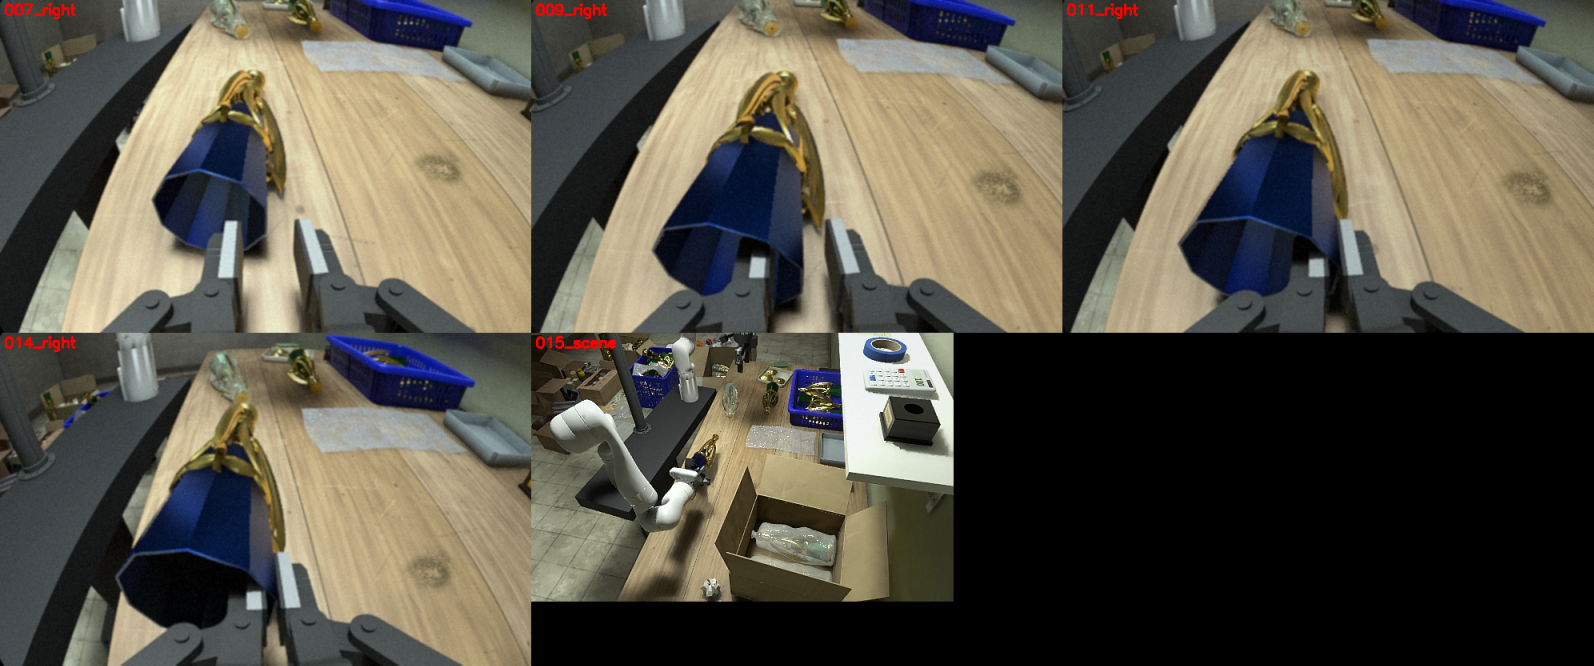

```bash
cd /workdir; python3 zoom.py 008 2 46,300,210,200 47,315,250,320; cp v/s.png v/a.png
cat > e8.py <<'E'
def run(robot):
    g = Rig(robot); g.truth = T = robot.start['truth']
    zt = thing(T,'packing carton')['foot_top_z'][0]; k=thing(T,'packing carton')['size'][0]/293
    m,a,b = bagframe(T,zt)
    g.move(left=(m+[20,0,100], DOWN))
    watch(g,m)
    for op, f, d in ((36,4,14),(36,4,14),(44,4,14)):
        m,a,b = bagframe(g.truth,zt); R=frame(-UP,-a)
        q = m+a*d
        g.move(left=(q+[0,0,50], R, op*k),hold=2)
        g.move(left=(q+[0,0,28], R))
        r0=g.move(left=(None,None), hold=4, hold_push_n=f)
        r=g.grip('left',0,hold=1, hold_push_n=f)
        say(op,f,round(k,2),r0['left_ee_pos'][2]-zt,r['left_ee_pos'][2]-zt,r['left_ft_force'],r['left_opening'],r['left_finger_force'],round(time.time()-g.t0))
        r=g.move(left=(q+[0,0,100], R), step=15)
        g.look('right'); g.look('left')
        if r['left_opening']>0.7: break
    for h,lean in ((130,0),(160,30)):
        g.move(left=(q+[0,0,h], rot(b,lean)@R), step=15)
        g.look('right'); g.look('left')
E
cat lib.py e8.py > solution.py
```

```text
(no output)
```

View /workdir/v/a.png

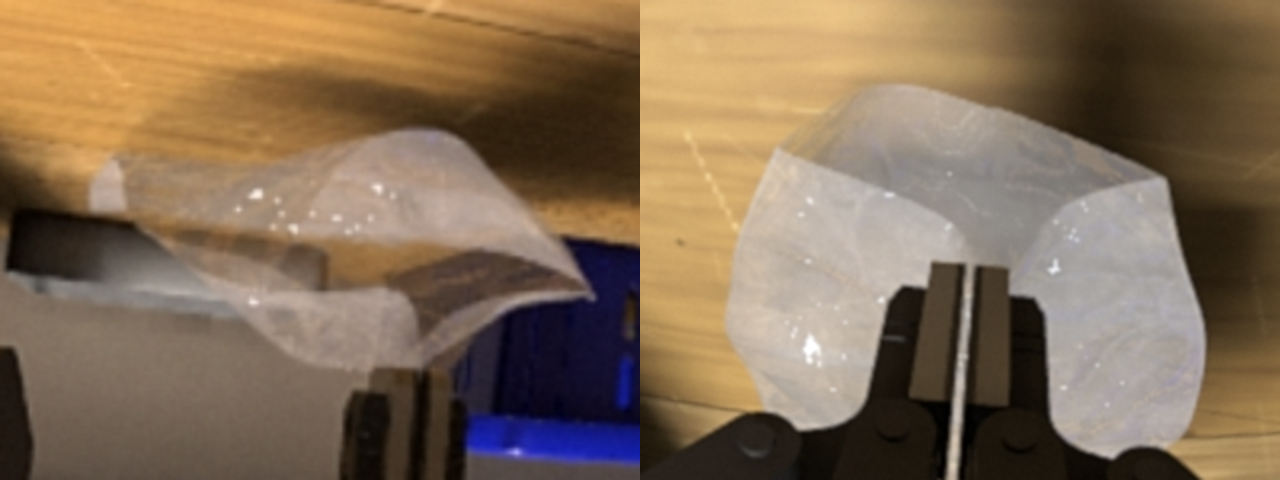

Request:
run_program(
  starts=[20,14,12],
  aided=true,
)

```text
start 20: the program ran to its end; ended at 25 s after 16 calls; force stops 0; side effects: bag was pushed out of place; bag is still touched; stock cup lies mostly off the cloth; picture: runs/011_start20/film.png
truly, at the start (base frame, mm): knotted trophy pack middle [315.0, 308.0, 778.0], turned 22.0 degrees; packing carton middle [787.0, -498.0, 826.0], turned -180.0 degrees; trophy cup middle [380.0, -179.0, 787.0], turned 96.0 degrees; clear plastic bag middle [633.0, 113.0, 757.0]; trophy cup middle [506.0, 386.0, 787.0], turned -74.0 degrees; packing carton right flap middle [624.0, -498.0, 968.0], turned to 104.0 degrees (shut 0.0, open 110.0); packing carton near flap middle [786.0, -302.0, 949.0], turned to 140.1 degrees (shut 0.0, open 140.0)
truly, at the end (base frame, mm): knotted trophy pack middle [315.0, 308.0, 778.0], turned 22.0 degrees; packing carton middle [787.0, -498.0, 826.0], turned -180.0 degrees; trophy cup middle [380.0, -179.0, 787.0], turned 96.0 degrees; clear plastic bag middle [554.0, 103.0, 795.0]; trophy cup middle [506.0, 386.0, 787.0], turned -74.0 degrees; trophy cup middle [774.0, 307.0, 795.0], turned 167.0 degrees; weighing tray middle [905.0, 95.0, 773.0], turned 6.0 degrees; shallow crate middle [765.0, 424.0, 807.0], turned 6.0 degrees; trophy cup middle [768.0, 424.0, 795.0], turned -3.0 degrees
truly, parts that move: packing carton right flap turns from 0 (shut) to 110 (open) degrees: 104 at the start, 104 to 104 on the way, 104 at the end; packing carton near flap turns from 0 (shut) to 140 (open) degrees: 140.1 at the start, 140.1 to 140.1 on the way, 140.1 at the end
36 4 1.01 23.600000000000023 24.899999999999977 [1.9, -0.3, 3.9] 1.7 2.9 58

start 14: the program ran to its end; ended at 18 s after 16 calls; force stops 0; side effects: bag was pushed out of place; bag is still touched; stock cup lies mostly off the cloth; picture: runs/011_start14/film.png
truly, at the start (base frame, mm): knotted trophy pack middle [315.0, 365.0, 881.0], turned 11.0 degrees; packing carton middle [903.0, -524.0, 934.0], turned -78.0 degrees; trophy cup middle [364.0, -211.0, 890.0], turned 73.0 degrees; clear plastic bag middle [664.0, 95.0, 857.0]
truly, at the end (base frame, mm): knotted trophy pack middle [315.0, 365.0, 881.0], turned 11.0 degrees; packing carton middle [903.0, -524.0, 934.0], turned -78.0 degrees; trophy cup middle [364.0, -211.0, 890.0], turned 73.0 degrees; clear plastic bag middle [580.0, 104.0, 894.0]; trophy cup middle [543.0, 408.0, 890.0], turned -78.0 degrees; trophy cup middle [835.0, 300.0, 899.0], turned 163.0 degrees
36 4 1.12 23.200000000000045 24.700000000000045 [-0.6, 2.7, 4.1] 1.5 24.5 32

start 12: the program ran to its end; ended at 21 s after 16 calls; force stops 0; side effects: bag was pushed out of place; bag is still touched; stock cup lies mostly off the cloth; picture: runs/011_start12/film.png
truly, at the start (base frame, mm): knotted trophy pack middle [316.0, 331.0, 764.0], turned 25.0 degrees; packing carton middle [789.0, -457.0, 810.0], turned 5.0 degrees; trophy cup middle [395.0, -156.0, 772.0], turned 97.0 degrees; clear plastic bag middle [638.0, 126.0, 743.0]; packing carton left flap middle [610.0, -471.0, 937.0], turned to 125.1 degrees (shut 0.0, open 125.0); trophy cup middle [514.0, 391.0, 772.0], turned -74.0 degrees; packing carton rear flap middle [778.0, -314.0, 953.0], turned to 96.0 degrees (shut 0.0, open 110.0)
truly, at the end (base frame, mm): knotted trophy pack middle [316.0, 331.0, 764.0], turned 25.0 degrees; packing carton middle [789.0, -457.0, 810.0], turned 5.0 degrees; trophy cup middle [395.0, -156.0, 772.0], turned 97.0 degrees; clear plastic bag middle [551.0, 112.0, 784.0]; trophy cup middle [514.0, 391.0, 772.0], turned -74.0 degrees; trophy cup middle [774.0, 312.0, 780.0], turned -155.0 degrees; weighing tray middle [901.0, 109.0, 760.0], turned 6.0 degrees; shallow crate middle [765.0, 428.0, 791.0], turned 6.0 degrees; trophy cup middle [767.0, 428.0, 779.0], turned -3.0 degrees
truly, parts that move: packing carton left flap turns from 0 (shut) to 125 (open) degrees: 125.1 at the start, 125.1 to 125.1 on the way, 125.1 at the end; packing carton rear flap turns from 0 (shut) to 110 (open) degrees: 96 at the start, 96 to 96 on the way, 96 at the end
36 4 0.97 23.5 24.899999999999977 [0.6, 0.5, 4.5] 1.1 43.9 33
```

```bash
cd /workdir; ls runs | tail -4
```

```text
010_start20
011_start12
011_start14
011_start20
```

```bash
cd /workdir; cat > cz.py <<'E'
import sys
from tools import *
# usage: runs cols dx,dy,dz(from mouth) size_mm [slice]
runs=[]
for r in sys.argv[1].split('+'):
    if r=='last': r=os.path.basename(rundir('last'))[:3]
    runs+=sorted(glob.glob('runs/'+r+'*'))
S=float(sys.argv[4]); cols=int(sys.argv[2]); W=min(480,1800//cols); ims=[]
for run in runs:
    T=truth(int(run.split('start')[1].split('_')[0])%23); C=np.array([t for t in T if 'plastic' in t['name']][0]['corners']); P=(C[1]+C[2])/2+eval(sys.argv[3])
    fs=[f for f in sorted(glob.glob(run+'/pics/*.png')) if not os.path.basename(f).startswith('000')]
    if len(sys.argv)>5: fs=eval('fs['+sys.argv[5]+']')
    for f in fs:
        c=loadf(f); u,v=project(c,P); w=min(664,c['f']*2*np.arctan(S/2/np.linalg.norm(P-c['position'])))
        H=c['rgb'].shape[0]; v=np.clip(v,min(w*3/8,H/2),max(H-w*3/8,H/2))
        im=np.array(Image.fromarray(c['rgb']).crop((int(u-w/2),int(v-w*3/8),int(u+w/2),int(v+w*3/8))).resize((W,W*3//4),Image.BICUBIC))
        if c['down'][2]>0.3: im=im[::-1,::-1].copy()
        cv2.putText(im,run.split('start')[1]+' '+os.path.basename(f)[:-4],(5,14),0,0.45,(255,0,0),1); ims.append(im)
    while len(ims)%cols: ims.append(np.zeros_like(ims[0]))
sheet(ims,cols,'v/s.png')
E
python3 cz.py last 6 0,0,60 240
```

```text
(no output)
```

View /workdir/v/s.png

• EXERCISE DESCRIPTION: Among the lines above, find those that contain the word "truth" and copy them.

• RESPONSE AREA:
    g = Rig(robot); g.truth = T = robot.start['truth']
        m,a,b = bagframe(g.truth,zt); R=frame(-UP,-a)
    T=truth(int(run.split('start')[1].split('_')[0])%23); C=np.array([t for t in T if 'plastic' in t['name']][0]['corners']); P=(C[1]+C[2])/2+eval(sys.argv[3])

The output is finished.